〈諸権利を主張するばかりで、自らにたのむところ少なく、しかも凡庸たることの権利までも要求する大衆〉・・・他責ではなく、自戒を込めて「本の森」。
私事ながら、地元の、例の新アリーナ(を含む多目的屋内施設、を含む豊橋公園東側エリア整備・運営事業)の件で、このところ[X]でのポストを多めにしてるのだけれども(と言っても、1日1本か2本なんだけど)・・・
幸か不幸か、反対派に「認知」されてしまったらしく、時折、しょうもない絡み返信がきたりして、色々面倒くさいです。
某党シンパによる個別攻撃的アンチ活動とは比べるべくもない、片手で数えられる程度のものではありますが・・・
こちらとしては、別に反対派を説得しようとか折伏してやろうとか考えてないから(どうせ、反対のための反対してるんだし)、そっとしといておくれよ、って感じでしょうか。
●疑似、逃避行
そんなわけで、ちょっと、いや、けっこう思うところアリ。
「本の森」へ逃避行でございます。
知らない人はいないでしょ、というくらい有名な本で「古典」に入れる人もいるかもしれません。

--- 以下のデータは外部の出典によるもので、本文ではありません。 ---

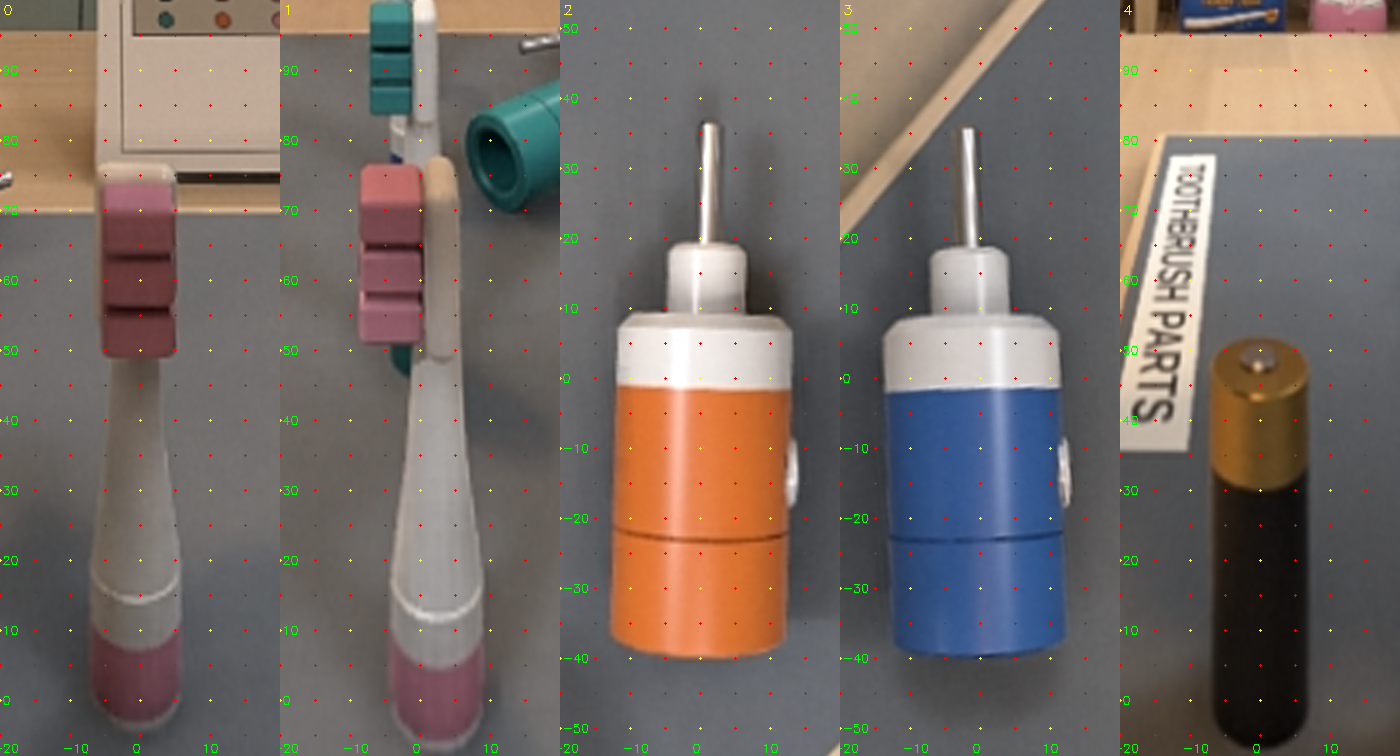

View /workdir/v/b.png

とはいえ1930年刊行。それほど古いわけでもない、とも言えます。
〈二〇世紀の初頭、《大衆》という現象の出現とその功罪を論じながら、自ら進んで困難に立ち向かう《真の貴族》という概念を対置した警世の書〉
オルテガ・イ・ガセット『大衆の反逆』です。

1930年刊行の大衆社会論の嚆矢。20世紀は、「何世紀にもわたる不断の発展の末に現われたものでありながら、一つの出発点、一つの夜明け、一つの発端、一つの揺籃期であるかのように見える時代」、過去の模範や規範から断絶した時代。こうして、「生の増大」と「時代の高さ」のなかから『大衆』が誕生する。諸権利を主張するばかりで、自らにたのむところ少なく、しかも凡庸たることの権利までも要求する大衆。オルテガはこの『大衆』に『真の貴族』を対置する。「生・理性」の哲学によってみちびかれた、予言と警世の書。
ここでは、全15章のうち・・・
「六 大衆人解剖の第一段階」「七 高貴な生と凡俗な生⎯⎯あるいは、努力と怠惰」および「八 大衆はなぜすべてのことに干渉するのか、しかも彼らはなぜ暴力的に干渉するのか」
・・・から引用。私の、今の気持ちを代弁していただきましょう。
もちろん「何かにつけて反対する人、全てがそうだ」という話ではないので、そこは誤解のないようお願いします。
●「大衆人解剖の第一段階」
なぜならば、普通人は、技術的・社会的にかくも完全な世界をまのあたりにした時、それは自然が生み出したものであると考え、それらを創造した優れた人々の天才的な努力にはけっして思いいたらないのが事実だからである。いわんや彼らが、こうしたいっさいの便宜が、今日でも人間のきわめて稀有な能力に支えられているものであり、その能力が少しでも欠如すれば、この壮麗な構築物もたちまちのうちに瓦解してしまうであろうという考え方を認めるのはなおさら不可能である。(P.080)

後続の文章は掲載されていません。